L’optimisation de la distribution des concentrés représente un levier économique important en élevage laitier. Ajuster l’apport à chaque vache selon sa capacité à valoriser la ration de base a germé à l’Institut de l’élevage (Idele), qui a lancé le projet Harpagon en 2022. Les recherches menées à la ferme expérimentale des Trinottières (Maine-et-Loire) entre 2022 et 2023, et présentées le 1er avril dernier, montrent que cette approche reste difficilement faisable en ferme et ne permet pas d’économiser de concentrés en moyenne sur le troupeau.
Il existe pourtant bien des profils de vaches qui savent maintenir leur production en compensant la baisse de concentrés par davantage d’ingestion à l’auge. Un premier essai l’a démontré aux Trinottières en 2022.

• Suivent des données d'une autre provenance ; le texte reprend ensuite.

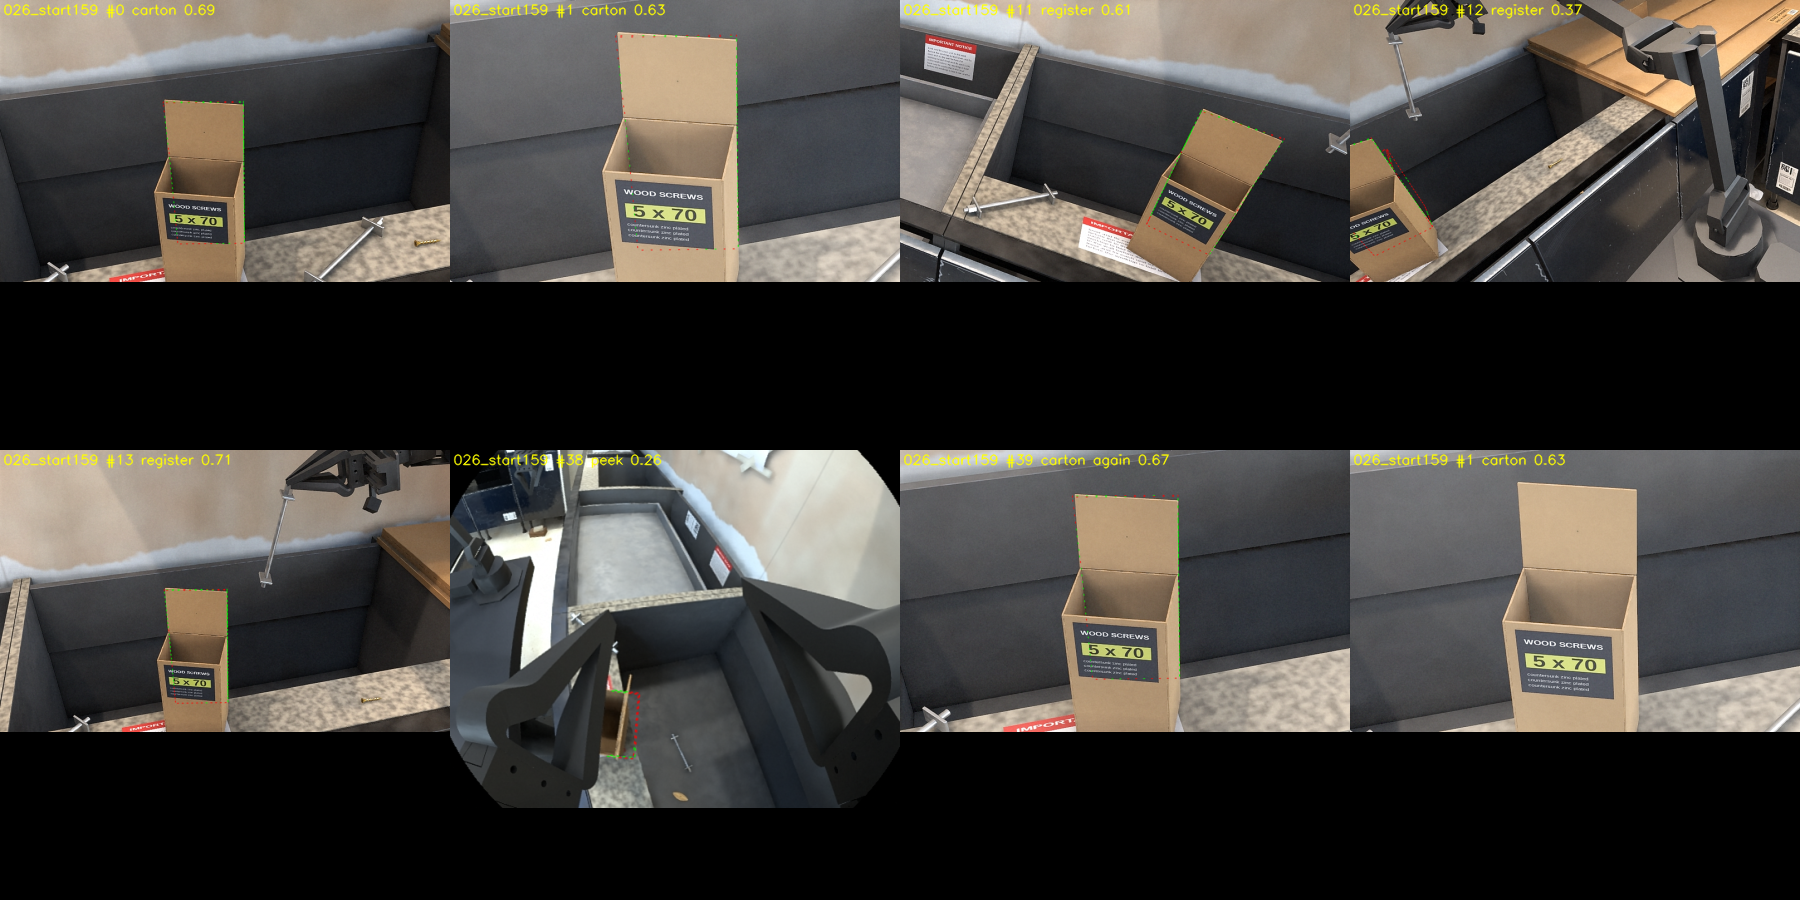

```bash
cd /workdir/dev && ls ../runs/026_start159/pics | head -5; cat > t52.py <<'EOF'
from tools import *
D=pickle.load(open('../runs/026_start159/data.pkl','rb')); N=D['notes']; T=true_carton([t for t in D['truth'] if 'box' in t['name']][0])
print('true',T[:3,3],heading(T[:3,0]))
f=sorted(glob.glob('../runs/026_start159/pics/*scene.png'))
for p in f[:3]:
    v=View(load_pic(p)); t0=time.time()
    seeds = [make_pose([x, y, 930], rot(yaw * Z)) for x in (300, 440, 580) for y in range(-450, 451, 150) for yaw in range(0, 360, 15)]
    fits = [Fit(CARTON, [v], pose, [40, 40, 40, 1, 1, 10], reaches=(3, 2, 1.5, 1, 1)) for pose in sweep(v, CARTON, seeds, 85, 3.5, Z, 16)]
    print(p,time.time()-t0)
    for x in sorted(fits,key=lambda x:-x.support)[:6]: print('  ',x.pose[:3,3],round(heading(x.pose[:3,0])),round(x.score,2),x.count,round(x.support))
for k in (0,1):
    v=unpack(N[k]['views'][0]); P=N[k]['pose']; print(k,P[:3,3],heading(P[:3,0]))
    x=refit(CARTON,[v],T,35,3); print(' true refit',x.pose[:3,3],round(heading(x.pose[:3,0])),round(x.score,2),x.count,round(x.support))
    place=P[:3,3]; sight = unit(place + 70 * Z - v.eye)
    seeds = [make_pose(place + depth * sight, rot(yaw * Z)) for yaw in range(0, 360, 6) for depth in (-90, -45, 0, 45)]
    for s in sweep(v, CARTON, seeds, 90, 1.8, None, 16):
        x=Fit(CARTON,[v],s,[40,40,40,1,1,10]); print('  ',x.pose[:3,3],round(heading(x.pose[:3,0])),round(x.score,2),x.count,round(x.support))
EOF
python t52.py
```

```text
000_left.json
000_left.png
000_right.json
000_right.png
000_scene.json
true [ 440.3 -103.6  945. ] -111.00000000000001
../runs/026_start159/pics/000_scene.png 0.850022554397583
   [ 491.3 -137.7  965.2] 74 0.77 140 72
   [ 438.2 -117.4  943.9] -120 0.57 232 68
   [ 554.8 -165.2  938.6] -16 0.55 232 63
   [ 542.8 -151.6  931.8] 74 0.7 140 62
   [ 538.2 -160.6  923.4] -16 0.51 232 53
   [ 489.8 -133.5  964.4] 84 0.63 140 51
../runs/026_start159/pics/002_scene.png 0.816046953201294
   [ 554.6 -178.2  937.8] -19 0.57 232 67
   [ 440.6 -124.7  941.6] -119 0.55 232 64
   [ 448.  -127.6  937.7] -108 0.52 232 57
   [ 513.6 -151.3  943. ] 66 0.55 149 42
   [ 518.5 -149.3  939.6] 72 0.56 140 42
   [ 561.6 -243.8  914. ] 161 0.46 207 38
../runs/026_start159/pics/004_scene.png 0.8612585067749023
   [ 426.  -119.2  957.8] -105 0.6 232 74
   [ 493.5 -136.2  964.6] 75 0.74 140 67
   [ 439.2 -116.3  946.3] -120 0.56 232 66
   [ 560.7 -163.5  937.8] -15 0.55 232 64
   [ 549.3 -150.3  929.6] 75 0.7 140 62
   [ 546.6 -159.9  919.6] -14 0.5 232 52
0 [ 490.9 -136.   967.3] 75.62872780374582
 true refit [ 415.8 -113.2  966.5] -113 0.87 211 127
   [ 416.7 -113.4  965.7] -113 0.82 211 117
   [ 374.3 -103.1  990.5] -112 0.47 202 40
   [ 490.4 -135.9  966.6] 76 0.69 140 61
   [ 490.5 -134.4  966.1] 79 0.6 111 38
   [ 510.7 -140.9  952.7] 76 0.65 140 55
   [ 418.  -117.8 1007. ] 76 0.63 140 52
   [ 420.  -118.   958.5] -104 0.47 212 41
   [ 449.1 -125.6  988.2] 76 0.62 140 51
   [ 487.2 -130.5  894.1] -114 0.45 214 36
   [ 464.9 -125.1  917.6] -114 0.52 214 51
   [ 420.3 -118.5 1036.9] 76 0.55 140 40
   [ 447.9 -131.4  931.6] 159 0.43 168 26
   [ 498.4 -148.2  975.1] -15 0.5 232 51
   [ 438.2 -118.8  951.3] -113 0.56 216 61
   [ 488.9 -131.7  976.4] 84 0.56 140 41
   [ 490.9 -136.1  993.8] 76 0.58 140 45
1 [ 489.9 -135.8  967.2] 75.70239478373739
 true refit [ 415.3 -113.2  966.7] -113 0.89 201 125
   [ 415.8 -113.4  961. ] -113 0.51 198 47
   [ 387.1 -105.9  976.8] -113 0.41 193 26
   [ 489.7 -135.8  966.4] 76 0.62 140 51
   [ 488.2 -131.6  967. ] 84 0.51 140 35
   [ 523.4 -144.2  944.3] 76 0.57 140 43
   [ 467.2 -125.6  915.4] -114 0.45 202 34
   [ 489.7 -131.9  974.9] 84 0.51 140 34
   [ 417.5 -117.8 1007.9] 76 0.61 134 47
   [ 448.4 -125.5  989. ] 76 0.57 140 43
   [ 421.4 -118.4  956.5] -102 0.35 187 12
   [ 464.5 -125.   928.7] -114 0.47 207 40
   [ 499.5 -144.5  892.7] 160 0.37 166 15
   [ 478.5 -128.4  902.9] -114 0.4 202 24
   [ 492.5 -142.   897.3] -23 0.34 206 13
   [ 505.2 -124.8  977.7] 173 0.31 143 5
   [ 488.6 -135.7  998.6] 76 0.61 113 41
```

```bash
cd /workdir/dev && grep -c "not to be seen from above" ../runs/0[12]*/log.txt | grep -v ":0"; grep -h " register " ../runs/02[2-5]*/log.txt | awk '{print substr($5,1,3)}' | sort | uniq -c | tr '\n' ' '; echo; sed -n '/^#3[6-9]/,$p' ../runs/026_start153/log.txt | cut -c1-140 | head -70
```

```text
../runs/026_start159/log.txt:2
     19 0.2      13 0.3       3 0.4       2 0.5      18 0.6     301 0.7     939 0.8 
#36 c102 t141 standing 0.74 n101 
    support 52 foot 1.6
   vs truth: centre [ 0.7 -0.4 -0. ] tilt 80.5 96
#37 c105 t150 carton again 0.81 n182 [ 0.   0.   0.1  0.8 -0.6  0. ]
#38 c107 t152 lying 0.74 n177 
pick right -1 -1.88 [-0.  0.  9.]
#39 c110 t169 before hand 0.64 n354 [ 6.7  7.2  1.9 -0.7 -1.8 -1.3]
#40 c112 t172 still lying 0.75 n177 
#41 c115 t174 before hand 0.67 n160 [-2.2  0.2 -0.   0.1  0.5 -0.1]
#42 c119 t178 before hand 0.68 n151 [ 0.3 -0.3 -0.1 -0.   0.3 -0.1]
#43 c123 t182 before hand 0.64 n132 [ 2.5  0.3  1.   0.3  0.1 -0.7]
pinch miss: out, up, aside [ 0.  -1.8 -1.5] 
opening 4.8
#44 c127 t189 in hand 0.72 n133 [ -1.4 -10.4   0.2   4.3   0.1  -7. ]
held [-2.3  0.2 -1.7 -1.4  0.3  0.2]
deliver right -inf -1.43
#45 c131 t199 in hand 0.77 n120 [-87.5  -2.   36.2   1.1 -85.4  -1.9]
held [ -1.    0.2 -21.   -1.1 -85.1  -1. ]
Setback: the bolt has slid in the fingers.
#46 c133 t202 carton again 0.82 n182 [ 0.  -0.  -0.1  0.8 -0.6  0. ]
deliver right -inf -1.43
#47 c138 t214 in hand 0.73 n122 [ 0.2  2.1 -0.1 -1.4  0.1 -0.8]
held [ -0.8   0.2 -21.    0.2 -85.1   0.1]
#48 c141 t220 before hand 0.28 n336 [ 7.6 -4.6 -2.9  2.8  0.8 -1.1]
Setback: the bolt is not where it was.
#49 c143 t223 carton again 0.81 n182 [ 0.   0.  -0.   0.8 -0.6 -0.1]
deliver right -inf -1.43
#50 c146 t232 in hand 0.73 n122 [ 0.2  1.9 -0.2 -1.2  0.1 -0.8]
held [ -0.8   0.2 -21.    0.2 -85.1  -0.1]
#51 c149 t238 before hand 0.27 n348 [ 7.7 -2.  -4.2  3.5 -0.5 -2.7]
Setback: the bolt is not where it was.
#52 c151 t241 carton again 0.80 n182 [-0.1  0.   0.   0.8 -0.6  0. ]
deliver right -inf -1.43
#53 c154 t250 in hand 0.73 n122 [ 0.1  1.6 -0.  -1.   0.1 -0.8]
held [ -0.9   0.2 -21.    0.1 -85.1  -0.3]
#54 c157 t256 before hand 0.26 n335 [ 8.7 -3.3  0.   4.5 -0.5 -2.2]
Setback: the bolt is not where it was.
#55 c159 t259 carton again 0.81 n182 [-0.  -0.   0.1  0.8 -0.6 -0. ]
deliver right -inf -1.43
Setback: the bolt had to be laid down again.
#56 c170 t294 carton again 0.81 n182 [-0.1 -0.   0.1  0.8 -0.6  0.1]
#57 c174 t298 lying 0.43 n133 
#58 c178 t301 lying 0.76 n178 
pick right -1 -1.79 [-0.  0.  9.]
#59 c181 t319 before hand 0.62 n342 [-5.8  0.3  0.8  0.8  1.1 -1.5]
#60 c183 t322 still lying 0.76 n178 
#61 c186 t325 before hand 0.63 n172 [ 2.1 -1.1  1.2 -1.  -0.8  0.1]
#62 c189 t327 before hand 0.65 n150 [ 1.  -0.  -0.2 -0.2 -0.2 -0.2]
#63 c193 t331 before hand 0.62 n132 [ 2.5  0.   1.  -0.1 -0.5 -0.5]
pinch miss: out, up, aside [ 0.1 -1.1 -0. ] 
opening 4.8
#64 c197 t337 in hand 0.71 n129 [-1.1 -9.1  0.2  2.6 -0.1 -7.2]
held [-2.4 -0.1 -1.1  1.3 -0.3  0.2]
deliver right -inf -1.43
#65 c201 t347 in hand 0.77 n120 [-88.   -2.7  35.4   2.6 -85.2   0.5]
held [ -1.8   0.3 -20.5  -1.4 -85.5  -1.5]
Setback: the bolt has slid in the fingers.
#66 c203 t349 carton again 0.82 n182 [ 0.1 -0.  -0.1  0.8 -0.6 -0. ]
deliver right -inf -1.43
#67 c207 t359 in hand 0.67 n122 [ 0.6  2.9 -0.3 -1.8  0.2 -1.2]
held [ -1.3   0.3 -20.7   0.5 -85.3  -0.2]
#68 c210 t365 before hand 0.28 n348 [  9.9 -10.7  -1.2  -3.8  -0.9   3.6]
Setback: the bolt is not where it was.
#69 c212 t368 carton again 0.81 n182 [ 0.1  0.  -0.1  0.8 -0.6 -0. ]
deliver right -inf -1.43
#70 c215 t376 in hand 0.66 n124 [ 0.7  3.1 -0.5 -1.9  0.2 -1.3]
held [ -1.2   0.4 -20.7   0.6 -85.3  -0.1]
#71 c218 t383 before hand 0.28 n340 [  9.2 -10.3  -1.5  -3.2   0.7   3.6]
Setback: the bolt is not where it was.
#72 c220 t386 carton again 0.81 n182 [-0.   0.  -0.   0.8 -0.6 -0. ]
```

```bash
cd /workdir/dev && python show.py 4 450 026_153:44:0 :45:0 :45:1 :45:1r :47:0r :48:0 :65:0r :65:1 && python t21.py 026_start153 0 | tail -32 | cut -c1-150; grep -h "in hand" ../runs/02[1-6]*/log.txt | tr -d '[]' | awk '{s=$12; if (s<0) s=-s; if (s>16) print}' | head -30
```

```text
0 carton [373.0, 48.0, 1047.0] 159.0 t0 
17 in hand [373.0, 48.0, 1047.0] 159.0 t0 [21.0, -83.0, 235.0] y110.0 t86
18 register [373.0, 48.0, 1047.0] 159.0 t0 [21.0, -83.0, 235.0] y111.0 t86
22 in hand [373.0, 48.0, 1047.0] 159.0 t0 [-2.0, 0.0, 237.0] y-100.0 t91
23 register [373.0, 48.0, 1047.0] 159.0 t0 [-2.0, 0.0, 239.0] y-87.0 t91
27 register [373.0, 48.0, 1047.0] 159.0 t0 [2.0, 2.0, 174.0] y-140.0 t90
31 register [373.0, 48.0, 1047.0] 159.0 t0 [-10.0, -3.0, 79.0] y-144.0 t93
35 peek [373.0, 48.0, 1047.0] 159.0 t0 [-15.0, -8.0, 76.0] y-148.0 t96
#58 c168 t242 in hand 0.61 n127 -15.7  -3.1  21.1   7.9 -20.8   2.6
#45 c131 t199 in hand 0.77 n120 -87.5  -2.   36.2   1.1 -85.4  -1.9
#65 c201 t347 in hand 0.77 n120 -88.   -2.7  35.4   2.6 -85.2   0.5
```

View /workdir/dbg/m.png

Le protocole consistait à donner 4 kg de concentrés par jour à un lot de 30 vaches pendant trois semaines, puis à réduire brutalement à 1 kg par jour pendant la même durée. Ce cycle a été répété trois fois. Les vaches avaient le même stade de lactation à 30 jours près. Tous les profils de réponse ont été observés.
« Certaines sont capables de compenser la baisse de concentrés en intégrant plus de matière sèche à l’auge, rapporte Laure Brun Lafleur, statisticienne à l’Idele. D’autres ne mangent pas davantage plus mais ne perdent pas de lait. Plusieurs vaches ne compensent pas à l’auge et perdent en production. » Fait intriguant, les vaches changent de comportement d’une répétition à une autre, rendant complexe l’idée d’identifier un profil stable sur le long terme (lire l'encadré). L’ingestion des vaches était suivie grâce à des auges peseuses.
Croissance non pénalisée
Un deuxième essai mené en 2023 met en évidence le comportement distinct des primipares. Sur un lot expérimental de 23 vaches complémentées individuellement selon leur profil de réponse, un sous-groupe de 10 animaux — capables de compenser à l’auge le déficit de concentrés tout en maintenant une production laitière proche de la normale — était majoritairement composé de primipares. « Ces vaches pourraient permettre de réaliser quelques économies de concentrés », estime Valentine Landais, chargée de mission à l’Idele.
Un ajustement sans risque pour la croissance ou la reproduction, selon Amélie Fischer, ingénieure à l’Idele, puisque « ces vaches-là consommaient autant que les autres en compensant à l’auge avec une ration de base équilibrée en protéines et en énergie pour subvenir aux besoins ».
À l’échelle du troupeau, optimiser les concentrés individuellement ne comporte pas d’avantage. Le lot expérimental, comparé à deux lots témoins — l’un en ration semi-complète basé sur la production laitière et l’autre en ration complète — , n’a pas produit plus de lait, et avait les mêmes performances zootechniques. Pas de réels avantages donc, un protocole d’identification des profils performants trop chronophage et infaisable matériellement en ferme.